Rocco pulled me up the stairs, flight by flight, the laughter dogging us at every turn—bouncing off the stone, shifting direction, impossible to pin down.

But there was something else. Even using vampire speed, I felt like I was moving through mud. Every step took much effort, every stride covered half the distance it should have. As if the Keep itself was pushing against us.

“Do you feel that?” I tightened my grip on his arm. “It’s like we’re walking in quicksand.”

“Vex is slowing us down. Burning the clock.”

A door above us slammed open. I flinched, pressing closer to Rocco, my eyes snapping upward toward the sound.

Lucien stood on the landing, his golden wings tucked tight against his back. Even he was breathing hard—and demons didn’t tire easily. “She’s not up there.” His voice was raw. “No altar. No Raven. Nothing. And it took me twice as long as it should have to search it.”

“You feel it too,” Rocco said. “He’s slowing us down.”

“The whole Keep is fighting us,” Lucien snarled. “Every hallway feels a mile long. Every door takes too much effort to open. He’s playing with us.”

“Then he’s moved her and the altar,” Rocco said. “She could be anywhere in this Keep.”

My stomach dropped. The Keep was massive—towers, corridors, underground chambers we hadn't even seen. Searching every room could take hours we didn't have. And if Vex had moved Raven deliberately, it meant he wanted us wandering. Lost. Separated. Easy to pick off one by one.

I gripped Rocco's arm tighter. Whatever happened, we were not splitting up.

“We split up.” Lucien’s eyes burned. “It’s the only way.”

“Don’t do anything rash,” Rocco warned. “Vex is doing this for a reason. He wants us separated. Panicked. Making mistakes.”

“I’m more powerful.” The voice slithered out of the darkness like a blade across silk. Close. Too close—as if Vex were standing right between us, breathing the same air.

I jumped, my hand tightening on Rocco’s arm.

“Show yourself, you bastard,” Lucien growled.

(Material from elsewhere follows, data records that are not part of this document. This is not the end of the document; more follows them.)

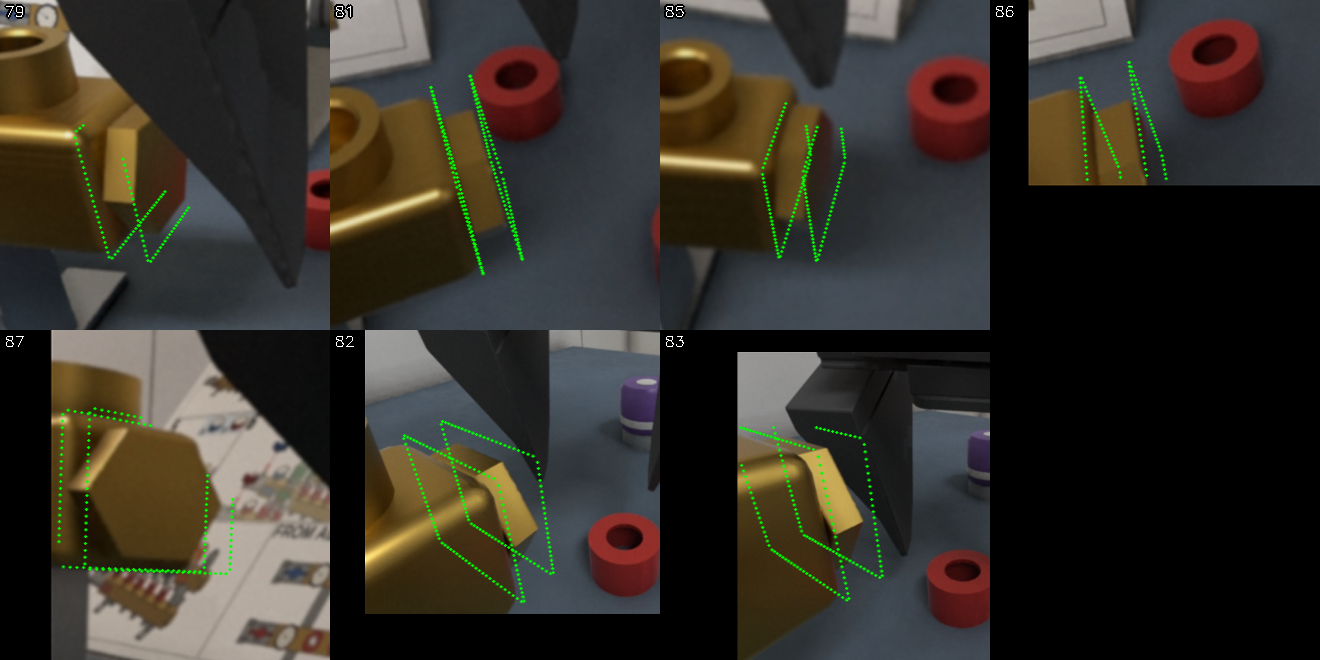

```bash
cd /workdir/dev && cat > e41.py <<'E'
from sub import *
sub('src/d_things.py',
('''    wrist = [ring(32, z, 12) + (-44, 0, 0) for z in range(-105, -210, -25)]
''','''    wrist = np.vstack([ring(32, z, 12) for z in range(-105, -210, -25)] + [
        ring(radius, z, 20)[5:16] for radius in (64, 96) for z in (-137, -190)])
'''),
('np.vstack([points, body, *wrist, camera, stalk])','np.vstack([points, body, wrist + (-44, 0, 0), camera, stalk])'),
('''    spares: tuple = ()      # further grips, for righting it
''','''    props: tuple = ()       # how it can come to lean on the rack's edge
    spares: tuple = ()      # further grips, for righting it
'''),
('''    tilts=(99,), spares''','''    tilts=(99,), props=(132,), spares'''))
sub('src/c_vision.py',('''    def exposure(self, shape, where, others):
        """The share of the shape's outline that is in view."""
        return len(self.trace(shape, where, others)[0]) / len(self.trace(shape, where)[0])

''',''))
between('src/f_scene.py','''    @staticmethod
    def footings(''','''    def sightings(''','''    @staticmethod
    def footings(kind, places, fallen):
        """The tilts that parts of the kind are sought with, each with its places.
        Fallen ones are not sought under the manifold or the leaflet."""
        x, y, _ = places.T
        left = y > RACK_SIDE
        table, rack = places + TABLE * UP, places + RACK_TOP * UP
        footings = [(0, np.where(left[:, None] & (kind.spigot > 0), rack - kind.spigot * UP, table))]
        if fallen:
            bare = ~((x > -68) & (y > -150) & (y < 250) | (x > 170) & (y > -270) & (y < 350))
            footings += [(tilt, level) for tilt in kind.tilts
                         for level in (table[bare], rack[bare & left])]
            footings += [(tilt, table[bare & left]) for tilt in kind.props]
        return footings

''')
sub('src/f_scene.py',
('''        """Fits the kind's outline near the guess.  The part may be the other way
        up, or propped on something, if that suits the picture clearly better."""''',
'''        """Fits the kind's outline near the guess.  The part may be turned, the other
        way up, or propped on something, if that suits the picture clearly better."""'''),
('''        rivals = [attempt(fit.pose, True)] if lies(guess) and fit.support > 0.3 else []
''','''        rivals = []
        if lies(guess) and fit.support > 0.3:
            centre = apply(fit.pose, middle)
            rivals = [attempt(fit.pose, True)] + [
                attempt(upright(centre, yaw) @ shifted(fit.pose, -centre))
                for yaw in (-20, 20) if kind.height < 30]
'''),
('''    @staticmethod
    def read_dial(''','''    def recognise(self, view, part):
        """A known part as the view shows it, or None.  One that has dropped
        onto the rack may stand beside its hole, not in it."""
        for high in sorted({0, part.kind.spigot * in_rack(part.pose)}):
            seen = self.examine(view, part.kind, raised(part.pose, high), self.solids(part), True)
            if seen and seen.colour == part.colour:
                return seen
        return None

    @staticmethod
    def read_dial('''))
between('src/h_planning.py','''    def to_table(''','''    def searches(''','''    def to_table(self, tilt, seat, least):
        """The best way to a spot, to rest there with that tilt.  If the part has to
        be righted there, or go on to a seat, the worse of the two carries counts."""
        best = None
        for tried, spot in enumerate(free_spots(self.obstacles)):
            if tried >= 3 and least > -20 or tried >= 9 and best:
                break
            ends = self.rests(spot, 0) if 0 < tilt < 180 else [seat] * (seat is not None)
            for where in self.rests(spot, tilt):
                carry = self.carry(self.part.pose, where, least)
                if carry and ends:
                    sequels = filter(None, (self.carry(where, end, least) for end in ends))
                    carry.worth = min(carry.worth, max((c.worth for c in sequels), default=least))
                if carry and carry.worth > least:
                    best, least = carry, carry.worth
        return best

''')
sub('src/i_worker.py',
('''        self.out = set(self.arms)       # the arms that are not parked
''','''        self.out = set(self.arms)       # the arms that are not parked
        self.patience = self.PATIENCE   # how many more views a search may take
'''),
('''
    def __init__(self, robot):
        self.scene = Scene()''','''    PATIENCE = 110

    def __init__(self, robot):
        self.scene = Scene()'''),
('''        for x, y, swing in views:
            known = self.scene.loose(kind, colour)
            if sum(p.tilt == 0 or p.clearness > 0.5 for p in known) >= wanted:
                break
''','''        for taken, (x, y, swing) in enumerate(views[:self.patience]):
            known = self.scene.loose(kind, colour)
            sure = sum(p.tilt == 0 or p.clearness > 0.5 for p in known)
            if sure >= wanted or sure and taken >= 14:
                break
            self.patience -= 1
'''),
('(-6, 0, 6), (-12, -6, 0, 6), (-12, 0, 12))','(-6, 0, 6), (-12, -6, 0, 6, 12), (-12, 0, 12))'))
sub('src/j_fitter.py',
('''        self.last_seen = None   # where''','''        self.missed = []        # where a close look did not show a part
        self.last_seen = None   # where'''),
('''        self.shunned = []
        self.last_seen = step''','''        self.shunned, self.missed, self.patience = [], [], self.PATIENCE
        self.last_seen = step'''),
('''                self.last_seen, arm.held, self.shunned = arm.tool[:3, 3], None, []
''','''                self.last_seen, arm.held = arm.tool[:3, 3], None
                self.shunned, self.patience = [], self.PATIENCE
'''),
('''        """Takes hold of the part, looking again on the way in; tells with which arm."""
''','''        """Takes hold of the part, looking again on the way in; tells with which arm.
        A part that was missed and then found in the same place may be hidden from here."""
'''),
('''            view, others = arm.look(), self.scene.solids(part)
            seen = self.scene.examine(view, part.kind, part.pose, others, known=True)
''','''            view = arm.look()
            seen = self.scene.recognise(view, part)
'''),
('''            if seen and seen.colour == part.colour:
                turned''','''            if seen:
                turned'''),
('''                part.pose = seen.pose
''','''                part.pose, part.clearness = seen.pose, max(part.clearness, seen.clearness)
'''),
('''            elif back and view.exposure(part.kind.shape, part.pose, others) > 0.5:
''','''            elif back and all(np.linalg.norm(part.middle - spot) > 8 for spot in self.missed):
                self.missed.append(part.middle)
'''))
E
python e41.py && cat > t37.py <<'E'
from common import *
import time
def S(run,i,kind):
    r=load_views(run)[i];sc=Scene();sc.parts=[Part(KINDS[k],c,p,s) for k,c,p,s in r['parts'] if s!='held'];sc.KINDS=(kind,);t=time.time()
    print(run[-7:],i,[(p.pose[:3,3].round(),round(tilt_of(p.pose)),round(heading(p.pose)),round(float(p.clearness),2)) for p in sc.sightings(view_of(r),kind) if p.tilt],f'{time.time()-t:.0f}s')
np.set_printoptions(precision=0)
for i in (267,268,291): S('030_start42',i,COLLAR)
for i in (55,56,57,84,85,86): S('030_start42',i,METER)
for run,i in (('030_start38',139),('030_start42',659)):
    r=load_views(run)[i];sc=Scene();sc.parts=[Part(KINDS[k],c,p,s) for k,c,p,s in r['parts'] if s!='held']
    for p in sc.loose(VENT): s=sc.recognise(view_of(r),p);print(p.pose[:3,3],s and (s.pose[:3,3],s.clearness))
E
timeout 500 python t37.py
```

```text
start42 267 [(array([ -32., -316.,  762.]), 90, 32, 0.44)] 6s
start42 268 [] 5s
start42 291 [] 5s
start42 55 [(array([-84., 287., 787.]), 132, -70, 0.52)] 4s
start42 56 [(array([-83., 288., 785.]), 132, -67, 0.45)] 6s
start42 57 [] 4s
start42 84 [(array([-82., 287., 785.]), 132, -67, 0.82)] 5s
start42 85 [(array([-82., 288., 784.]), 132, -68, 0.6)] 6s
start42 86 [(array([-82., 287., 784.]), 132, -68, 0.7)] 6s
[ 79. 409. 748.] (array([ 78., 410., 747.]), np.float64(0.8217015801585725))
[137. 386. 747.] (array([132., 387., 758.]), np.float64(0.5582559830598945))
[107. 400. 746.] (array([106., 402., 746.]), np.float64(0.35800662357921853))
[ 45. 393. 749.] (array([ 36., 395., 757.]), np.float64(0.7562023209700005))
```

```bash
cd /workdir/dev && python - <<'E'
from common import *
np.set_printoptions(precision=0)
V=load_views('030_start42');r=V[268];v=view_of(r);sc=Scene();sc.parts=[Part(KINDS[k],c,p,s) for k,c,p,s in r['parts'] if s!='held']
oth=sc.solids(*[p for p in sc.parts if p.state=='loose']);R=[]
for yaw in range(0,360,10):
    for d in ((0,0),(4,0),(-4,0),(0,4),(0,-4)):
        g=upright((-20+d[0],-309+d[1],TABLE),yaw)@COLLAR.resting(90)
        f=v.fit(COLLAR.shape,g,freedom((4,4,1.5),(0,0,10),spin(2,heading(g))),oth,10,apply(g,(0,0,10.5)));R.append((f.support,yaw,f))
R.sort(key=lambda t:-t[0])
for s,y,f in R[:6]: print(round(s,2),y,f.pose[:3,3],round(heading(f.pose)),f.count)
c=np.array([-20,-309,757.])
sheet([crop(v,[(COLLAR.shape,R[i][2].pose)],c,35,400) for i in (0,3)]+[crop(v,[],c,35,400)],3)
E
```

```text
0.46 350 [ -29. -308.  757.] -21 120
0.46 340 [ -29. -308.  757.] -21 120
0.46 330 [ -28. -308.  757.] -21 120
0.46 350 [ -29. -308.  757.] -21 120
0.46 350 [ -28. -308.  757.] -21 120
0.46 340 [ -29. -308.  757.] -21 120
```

“You’ll never find me in time.” A pause. Then the laughter erupted again—wild, unhinged, ricocheting off the walls until the whole Keep seemed to shake with it.

We were wasting time. Lucien had gone one direction, we'd gone another, and Vex was somewhere in between, laughing while Raven's clock ran out.

If we split up, we could cover more ground.

Find her faster. It was reckless and stupid and exactly the kind of thing Vex wanted us to do — but the alternative was searching room by room while midnight crept closer.

“I’ll go—”

Rocco yanked me against his chest, knocking the wind out of me. “You’re staying with me. You’re not going off by yourself. Period.”

I wanted to argue, but the words died in my throat. Vex had taken Raven. Raven—who had the strength of three bloodlines pumping through her veins—Dragon. Golden Demon. Fae. The most powerful creature I’d ever met, and Vex had snatched her like she was nothing.

I was just a vampire. No ancient bloodlines. No special powers. Just fangs and stubbornness.

If Vex could take Raven, he could break me without trying.

“We start with this floor,” Rocco said, his voice low and controlled–the voice of someone used to giving orders, even when the world was falling apart, reminding me of the prince he once was. “Selena and I will take one side and you take the other.”

We moved—but every step was a fight. The Keep pushed back against us like we were wading through chest-deep water.

Doors that should have been ten feet away felt like fifty.

My legs burned with the effort, my muscles screaming against a resistance that had no source and no shape.

Vex wasn’t just hiding from us. He was draining the clock one sluggish step at a time.

There were six doors. Four opened into bedrooms—empty, decayed, reeking of dust and old blood.

Nothing. No sign of her anywhere.

No Vex.

Each one a dead end that cost us precious minutes we didn’t have.

My hands were shaking — not from fear anymore, but from the helpless fury of being trapped in a maze while a woman's life bled away somewhere above or below us.

Every wrong door felt like a nail in Raven's coffin.

I wanted to scream, to tear the walls apart with my bare hands, to do something other than open another door to another empty room.

The other two led to turret staircases that spiraled upward into darkness. Lucien had already cleared one. That left the other.

I paused at a narrow window cut into the stone.

Through the glass—or whatever barrier Vex had conjured — I could see the others.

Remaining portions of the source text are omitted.